26 962
Wijziging van de Wet op de rechterlijke organisatie en de Wet rechtspositie rechterlijke ambtenaren in verband met de invoering van de functie van officier enkelvoudige zittingen

nr. 208d
NADERE MEMORIE VAN ANTWOORD

Ontvangen 10 september 2001

De regering heeft kennis genomen van de vragen van de leden van de CDA-fractie in het nader voorlopig verslag van de Vaste Commissie voor Justitie over het bovengenoemde wetsvoorstel.

De leden van de CDA-fractie verwonderden zich over het niet uitsluiten van de mogelijkheid dat de officier van justitie enkelvoudige zittingen een gerechtelijk vooronderzoek vordert. Zij meenden dat daarvoor alleen aanleiding bestaat in zaken, waarvan verwacht wordt dat zij voor de meervoudige kamer zullen worden behandeld.

Hoewel in zijn algemeenheid juist is dat voornamelijk in zware zaken reden is voor het vorderen van een gerechtelijk vooronderzoek, kan dit in lichtere zaken ook wenselijk zijn.

Te denken valt aan gevallen waarin voor het nemen van een goede vervolgingsbeslissing het nodig is dat een of meer getuigen door de rechter-commissaris worden gehoord. De rechter-commissaris kan getuigen dagvaarden, waardoor zij verplicht zijn te verschijnen; hij kan getuigen onder ede horen in de gevallen genoemd in artikel 216 van het Wetboek van Strafvordering. De zwaarte van de te rekwireren straf staat in deze zaken dan niet primair centraal. Wel wordt op deze wijze voorkomen dat de vervolging wordt voortgezet in zaken die geen kostbare zittingscapaciteit waard zijn.

Verder moet worden gedacht aan gevallen waarvan, zoals ik in de memorie van antwoord naar voren heb gebracht, de precieze omvang en aard van de zaak alleen aan het licht kan worden gebracht door het vorderen van een gerechtelijk vooronderzoek. Dit is bij voorbeeld niet ondenkbaar bij aanrijdingen waarbij sprake is van dood of lichamelijk letsel door schuld.

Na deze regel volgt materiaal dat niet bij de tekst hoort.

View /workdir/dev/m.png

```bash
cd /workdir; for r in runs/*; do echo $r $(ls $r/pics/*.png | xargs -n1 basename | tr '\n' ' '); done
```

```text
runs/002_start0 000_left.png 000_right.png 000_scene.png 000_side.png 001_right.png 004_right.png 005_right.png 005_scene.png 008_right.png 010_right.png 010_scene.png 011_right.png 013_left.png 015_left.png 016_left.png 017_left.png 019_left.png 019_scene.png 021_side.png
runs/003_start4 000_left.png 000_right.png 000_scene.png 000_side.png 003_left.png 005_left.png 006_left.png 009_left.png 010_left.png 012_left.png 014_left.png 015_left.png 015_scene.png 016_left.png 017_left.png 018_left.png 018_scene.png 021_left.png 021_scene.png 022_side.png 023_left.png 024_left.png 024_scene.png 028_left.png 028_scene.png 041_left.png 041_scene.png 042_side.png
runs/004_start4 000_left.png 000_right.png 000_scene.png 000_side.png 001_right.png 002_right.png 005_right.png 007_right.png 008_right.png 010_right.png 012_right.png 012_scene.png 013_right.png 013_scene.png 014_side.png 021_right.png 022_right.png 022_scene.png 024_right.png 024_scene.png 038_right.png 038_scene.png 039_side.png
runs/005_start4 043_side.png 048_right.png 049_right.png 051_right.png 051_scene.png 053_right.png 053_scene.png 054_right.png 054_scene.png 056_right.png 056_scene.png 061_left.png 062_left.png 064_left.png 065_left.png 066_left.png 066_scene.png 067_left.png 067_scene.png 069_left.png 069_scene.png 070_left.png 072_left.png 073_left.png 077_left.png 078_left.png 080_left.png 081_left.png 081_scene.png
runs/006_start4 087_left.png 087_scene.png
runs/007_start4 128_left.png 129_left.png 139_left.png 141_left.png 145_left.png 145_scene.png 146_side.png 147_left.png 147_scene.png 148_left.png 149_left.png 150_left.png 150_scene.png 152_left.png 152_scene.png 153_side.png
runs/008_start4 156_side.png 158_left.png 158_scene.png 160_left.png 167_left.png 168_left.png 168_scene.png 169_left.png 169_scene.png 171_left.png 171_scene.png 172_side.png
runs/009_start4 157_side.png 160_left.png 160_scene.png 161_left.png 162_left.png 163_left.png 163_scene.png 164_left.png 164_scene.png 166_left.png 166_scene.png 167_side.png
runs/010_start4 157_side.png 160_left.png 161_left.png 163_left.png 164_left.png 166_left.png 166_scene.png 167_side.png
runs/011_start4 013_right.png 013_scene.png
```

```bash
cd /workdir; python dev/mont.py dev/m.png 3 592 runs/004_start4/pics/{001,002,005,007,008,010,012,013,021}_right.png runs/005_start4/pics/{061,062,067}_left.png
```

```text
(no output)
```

De leden van de CDA-fractie vroegen ook in hoeveel zaken in het jaar 2000 gerechtelijke vooronderzoek is gevorderd terwijl al vaststond dat er hetzij geen feit uit de zaak naar voren zou komen waarvoor een straf van meer dan zes maanden zou kunnen worden gevorderd dan wel op voorhand al vaststond dat niet meer dan zes maanden zou worden gevorderd. Zij hadden de indruk dat een gerechtelijk vooronderzoek alleen gevorderd wordt in zaken waarbij feiten spelen waarvoor op dat moment naar verwachting meer dan zes maanden gevangenisstraf zal worden gevorderd. Tegen deze achtergrond vroegen de leden of het denkbaar is dat het Openbaar Ministerie niet ontvankelijk zal worden verklaard, wanneer een zaak door de officier enkelvoudige zittingen is behandeld terwijl van het begin af aan duidelijk was dat de zaak voor de meervoudige kamer zou moeten worden gebracht.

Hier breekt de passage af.